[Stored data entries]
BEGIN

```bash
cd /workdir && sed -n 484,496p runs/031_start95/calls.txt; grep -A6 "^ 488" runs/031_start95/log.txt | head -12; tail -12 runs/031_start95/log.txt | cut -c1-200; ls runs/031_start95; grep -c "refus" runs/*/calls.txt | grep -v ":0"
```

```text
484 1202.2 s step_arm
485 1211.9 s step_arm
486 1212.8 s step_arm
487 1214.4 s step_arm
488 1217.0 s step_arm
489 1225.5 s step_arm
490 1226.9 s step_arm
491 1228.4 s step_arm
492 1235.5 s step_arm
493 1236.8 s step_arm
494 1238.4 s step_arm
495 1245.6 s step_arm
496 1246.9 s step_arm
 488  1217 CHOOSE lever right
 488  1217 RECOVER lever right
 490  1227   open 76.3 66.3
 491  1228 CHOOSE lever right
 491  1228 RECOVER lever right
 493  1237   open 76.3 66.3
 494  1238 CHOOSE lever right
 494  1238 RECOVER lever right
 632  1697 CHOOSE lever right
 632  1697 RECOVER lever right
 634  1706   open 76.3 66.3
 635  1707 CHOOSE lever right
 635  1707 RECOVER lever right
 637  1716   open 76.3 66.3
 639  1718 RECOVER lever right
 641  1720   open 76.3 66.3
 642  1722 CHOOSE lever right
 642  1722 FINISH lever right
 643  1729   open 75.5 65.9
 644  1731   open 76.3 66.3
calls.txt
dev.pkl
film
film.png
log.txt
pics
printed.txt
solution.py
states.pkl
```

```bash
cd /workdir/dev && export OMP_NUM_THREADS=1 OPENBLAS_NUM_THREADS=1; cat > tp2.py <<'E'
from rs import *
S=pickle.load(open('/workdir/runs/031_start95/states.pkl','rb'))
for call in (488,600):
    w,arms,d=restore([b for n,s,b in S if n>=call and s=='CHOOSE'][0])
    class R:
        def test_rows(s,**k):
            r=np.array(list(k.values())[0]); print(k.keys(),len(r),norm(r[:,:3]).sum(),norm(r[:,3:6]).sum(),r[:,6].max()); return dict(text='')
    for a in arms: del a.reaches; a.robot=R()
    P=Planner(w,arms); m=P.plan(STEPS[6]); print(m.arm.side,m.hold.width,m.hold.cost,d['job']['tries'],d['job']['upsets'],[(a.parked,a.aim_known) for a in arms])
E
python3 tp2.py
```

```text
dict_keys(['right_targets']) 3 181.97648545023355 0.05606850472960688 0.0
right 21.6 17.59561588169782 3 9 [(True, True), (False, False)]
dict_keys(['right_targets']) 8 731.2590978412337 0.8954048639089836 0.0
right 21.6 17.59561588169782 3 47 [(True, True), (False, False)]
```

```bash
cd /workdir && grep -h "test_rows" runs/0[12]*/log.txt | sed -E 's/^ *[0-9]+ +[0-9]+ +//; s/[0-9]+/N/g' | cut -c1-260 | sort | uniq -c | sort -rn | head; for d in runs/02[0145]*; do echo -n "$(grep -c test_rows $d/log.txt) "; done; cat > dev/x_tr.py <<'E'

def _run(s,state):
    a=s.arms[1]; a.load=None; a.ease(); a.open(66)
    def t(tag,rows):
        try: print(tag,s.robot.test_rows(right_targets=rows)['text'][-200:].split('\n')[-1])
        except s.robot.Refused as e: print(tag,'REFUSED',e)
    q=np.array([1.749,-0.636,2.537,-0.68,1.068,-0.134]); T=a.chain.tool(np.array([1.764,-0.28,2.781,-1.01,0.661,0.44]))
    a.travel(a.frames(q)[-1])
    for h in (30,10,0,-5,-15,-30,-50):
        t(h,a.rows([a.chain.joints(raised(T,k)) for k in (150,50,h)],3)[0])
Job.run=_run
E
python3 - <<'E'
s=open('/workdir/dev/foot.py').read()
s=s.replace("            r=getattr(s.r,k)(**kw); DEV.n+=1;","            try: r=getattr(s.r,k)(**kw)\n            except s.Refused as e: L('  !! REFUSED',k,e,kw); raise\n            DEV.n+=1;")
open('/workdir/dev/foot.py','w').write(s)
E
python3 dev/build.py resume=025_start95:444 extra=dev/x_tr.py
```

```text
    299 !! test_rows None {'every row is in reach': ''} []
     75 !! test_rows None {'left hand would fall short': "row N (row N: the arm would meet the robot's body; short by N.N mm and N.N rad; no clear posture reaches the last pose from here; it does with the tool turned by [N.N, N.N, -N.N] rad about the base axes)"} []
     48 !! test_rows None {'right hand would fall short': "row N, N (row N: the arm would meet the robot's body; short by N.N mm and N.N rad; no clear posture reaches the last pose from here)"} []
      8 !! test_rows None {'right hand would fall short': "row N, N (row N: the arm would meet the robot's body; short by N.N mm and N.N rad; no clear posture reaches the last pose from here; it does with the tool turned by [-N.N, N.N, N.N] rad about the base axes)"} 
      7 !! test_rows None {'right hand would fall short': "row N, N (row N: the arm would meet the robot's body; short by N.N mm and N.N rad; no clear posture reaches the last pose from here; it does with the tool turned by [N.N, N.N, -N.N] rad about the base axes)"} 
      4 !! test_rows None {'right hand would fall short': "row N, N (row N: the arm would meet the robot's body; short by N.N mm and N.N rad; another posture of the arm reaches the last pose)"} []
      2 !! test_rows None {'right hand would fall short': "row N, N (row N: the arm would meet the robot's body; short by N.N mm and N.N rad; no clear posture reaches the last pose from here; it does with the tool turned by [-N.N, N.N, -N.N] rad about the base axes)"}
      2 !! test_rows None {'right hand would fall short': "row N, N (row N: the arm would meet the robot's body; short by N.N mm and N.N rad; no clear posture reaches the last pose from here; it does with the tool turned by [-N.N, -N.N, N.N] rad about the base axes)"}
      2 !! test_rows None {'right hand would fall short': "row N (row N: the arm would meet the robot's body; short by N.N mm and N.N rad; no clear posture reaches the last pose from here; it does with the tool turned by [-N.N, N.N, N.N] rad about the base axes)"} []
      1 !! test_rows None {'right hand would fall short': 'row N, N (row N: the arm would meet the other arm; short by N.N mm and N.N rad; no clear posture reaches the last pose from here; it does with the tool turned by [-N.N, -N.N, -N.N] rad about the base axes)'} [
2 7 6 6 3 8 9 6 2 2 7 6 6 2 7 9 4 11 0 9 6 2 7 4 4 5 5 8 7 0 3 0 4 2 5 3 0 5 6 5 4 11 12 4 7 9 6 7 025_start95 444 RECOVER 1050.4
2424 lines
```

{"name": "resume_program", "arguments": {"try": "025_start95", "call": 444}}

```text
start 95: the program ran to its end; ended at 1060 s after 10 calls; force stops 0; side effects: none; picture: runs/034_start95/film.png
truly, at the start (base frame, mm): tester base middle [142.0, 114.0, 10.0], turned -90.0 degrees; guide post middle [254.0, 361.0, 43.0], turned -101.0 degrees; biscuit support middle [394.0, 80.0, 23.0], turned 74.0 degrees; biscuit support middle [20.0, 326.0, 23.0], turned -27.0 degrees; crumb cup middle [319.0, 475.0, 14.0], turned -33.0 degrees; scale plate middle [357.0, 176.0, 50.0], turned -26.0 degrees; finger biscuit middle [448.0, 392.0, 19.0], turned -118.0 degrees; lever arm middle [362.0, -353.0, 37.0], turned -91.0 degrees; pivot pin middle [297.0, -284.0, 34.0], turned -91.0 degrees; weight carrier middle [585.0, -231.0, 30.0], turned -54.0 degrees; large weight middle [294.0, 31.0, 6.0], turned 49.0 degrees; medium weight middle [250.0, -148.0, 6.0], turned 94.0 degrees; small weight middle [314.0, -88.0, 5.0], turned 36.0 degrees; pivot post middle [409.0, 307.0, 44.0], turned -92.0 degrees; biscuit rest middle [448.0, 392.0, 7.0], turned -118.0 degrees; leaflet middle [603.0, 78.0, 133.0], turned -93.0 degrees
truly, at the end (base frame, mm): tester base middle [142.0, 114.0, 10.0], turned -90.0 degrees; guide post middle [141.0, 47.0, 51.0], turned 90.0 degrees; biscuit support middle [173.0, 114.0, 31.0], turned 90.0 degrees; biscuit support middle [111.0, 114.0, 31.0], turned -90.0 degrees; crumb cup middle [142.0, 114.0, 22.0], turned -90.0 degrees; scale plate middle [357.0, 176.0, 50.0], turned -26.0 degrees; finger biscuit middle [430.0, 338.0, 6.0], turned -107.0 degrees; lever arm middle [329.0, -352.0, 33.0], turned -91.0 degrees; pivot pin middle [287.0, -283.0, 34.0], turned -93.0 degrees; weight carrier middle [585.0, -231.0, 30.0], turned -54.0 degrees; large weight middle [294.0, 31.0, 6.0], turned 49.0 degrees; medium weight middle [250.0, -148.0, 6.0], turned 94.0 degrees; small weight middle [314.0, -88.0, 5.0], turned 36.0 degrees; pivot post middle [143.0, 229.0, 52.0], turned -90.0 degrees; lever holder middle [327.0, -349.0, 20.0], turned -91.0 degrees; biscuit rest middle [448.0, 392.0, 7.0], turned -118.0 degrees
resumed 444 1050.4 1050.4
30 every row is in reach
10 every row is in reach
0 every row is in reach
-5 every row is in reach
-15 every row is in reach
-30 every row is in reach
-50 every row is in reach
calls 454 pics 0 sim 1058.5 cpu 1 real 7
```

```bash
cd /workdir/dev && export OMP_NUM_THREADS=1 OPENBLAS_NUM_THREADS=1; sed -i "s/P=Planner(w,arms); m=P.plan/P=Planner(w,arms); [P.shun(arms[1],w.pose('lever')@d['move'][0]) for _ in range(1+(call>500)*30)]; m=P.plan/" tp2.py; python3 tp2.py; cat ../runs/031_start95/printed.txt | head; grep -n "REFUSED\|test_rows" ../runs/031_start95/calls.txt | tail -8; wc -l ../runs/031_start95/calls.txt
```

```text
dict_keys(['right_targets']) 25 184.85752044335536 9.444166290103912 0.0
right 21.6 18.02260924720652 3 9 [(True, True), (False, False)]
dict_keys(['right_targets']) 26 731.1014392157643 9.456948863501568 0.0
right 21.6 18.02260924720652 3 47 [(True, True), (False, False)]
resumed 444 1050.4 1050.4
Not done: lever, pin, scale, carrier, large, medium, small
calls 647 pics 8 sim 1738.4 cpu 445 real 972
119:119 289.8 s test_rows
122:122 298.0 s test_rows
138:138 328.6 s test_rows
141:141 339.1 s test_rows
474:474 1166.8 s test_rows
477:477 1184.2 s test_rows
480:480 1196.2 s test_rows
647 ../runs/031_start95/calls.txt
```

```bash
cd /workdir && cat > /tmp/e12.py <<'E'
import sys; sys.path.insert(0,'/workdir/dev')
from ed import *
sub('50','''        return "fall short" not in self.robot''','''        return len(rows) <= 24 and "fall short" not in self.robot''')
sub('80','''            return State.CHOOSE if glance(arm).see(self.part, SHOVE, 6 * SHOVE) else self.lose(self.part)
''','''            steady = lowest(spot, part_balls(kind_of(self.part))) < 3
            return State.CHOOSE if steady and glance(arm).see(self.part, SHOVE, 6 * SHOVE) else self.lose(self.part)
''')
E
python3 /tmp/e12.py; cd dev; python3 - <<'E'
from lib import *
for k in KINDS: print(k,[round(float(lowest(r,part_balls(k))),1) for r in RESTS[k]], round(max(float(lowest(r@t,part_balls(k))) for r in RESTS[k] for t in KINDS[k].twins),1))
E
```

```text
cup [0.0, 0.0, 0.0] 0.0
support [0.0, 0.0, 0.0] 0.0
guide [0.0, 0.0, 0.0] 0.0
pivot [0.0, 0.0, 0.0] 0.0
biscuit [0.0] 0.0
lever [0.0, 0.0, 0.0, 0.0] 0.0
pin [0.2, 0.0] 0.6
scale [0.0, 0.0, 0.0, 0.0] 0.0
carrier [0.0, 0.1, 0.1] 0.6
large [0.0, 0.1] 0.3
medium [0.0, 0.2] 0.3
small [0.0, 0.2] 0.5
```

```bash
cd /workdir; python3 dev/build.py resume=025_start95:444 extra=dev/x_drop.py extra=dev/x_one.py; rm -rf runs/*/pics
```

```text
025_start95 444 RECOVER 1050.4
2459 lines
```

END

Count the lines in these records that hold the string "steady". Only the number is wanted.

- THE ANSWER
2